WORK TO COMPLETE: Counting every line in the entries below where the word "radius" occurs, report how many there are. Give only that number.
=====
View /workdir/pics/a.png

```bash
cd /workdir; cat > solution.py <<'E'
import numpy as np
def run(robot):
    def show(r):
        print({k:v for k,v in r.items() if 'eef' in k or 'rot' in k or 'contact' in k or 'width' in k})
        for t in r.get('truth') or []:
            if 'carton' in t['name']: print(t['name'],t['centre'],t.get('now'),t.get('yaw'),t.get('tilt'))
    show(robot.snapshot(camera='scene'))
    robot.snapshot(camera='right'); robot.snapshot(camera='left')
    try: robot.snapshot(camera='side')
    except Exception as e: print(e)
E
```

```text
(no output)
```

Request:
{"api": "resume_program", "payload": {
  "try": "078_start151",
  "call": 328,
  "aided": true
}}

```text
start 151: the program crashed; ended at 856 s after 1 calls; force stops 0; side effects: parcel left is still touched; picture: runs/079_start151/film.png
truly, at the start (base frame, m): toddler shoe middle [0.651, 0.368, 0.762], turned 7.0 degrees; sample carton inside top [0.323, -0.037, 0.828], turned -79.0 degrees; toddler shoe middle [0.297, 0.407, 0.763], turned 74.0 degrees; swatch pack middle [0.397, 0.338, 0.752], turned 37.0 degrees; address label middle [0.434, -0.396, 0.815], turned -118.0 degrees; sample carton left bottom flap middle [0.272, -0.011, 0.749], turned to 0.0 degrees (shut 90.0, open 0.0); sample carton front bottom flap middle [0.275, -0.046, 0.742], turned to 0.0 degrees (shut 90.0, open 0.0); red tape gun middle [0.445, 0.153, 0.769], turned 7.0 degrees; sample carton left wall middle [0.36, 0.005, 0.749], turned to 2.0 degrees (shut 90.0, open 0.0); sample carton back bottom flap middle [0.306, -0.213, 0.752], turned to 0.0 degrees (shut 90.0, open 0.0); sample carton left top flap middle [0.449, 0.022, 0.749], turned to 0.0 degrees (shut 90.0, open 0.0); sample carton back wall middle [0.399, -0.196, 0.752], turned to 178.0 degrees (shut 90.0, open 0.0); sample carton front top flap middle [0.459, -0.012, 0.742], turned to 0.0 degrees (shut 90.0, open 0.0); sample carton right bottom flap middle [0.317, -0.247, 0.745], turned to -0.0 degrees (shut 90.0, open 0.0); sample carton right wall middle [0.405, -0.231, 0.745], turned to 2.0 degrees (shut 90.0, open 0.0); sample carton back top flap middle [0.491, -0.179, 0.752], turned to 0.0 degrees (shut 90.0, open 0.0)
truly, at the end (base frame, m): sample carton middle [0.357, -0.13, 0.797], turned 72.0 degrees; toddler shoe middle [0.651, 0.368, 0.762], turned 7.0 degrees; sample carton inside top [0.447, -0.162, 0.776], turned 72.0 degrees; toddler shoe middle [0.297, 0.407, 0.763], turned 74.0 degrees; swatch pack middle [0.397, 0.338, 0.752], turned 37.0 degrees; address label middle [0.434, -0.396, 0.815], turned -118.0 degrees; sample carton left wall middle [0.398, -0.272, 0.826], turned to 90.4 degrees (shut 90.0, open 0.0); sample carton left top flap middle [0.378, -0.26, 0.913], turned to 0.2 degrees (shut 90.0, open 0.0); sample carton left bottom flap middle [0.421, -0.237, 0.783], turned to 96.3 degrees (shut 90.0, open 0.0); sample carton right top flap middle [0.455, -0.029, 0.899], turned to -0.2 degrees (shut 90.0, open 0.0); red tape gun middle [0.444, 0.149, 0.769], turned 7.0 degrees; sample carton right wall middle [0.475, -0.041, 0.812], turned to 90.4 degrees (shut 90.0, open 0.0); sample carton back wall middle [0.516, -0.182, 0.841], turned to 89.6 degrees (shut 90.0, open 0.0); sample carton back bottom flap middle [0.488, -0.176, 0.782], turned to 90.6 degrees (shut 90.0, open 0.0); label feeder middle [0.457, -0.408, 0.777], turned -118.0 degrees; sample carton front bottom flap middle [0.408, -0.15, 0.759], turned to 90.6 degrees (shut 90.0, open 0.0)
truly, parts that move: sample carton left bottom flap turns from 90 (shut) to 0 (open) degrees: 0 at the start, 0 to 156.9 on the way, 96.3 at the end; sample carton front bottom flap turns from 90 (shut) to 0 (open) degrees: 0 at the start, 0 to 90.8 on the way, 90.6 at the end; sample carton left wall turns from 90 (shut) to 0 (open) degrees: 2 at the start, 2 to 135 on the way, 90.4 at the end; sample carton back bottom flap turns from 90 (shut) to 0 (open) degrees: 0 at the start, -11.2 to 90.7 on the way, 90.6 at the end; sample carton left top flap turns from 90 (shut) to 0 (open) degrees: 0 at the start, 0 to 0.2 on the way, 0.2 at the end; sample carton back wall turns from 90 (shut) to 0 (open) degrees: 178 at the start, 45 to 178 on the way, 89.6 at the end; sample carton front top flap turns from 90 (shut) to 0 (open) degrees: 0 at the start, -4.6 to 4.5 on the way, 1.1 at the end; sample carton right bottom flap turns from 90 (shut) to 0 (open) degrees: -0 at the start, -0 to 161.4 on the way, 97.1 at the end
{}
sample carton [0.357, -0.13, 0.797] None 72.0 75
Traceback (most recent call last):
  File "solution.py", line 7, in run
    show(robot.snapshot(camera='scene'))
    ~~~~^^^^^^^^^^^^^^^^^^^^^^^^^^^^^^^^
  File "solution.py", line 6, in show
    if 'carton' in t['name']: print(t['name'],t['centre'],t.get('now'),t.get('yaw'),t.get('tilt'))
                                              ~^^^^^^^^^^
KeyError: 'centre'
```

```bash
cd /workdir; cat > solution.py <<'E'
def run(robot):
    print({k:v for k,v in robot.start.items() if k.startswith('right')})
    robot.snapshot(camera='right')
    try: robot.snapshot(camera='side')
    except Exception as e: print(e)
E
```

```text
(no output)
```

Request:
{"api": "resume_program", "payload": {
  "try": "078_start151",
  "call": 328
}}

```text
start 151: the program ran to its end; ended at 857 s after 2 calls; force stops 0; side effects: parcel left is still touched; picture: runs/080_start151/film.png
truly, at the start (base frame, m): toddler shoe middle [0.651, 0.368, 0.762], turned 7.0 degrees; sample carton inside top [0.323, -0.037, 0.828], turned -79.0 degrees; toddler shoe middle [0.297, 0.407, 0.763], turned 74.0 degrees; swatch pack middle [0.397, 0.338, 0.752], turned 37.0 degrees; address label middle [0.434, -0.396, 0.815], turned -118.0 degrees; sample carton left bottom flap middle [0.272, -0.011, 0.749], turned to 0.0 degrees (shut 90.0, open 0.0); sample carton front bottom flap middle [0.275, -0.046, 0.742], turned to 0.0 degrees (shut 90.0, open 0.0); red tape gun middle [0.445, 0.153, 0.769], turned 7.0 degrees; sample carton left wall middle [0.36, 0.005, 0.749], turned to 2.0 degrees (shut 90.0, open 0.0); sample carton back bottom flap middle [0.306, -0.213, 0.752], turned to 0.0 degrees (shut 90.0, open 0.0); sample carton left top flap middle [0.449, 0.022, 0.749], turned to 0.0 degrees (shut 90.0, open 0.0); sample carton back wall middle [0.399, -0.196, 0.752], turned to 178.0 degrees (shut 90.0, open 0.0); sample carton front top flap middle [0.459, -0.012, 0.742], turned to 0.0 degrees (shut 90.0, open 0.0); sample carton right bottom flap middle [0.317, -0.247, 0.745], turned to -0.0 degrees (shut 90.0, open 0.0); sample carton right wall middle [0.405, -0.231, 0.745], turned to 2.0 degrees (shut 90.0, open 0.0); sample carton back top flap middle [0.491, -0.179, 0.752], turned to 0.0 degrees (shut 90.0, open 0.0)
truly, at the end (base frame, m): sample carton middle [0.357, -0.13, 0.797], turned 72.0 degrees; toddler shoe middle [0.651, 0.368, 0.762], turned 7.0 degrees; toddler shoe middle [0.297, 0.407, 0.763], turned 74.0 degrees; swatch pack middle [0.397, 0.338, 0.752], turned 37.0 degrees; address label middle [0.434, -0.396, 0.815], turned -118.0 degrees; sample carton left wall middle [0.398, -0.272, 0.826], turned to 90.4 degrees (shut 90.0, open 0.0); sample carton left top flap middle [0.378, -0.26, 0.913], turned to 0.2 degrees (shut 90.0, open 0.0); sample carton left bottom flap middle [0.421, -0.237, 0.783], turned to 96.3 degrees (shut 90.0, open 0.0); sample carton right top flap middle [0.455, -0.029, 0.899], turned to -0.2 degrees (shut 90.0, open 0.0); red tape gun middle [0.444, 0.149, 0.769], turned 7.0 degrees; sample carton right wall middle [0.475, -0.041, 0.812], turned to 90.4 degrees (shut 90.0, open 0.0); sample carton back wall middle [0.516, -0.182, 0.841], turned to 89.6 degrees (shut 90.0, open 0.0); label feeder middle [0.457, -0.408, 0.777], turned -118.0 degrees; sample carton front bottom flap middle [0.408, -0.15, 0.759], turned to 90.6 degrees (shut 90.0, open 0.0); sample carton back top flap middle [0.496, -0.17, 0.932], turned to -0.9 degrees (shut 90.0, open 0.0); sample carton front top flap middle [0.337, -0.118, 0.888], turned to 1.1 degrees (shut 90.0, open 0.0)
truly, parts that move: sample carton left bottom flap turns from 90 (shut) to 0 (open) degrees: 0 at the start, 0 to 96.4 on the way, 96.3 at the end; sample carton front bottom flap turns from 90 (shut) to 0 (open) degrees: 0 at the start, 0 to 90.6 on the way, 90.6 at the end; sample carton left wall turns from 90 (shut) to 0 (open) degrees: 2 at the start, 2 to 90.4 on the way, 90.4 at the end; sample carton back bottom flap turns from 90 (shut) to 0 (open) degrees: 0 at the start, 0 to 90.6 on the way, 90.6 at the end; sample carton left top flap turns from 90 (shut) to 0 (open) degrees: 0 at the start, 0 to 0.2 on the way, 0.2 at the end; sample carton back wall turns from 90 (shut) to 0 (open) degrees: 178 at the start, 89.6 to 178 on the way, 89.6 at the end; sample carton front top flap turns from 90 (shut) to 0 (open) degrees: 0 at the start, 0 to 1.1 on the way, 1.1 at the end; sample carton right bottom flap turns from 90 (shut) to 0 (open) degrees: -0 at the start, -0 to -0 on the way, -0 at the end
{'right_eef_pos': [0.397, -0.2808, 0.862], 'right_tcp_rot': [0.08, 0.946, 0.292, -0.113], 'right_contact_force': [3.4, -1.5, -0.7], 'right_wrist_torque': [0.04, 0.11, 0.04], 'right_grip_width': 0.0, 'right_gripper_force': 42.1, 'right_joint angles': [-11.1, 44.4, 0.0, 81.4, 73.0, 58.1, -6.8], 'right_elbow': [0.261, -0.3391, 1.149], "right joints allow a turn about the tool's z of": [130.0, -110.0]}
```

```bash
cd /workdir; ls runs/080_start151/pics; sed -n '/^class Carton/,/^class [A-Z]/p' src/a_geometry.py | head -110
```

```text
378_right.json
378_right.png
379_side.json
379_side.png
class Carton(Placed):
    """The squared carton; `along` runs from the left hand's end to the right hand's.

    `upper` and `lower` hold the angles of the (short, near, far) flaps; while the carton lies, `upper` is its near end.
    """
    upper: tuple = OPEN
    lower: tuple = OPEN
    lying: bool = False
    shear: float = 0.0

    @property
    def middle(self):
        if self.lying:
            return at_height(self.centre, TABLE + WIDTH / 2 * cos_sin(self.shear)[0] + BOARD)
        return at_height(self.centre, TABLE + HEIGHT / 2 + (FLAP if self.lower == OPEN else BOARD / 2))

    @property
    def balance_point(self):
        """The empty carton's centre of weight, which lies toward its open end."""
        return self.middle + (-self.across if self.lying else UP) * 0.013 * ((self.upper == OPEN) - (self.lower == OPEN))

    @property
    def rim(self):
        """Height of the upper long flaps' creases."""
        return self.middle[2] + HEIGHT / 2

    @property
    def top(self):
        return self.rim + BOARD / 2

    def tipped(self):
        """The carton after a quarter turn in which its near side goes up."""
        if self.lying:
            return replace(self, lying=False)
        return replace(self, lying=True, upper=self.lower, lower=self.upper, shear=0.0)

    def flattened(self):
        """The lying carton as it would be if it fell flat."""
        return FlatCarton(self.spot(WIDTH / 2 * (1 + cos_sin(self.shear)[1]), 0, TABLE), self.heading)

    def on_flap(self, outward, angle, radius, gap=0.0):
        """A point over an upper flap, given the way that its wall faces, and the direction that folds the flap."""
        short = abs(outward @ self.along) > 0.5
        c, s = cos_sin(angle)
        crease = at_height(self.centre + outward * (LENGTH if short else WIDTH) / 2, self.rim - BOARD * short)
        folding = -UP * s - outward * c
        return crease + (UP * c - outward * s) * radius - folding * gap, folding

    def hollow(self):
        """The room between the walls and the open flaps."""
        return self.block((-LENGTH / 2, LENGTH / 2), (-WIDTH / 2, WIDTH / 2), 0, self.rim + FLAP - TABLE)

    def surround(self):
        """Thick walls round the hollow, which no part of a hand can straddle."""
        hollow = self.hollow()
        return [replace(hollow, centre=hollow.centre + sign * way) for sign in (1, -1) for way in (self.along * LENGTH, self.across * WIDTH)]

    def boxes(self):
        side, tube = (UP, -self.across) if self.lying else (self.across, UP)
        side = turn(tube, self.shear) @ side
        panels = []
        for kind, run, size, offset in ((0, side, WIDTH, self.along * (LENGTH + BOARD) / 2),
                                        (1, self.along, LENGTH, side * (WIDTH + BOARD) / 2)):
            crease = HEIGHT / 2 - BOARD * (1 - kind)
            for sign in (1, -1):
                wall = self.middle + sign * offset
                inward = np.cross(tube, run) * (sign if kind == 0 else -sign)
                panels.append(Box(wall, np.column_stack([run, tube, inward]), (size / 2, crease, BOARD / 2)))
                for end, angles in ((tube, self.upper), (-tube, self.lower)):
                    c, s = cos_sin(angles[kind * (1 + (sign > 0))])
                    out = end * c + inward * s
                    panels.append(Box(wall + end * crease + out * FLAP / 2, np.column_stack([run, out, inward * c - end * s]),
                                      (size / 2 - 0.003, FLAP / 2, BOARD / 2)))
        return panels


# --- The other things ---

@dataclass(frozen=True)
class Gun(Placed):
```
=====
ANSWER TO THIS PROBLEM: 2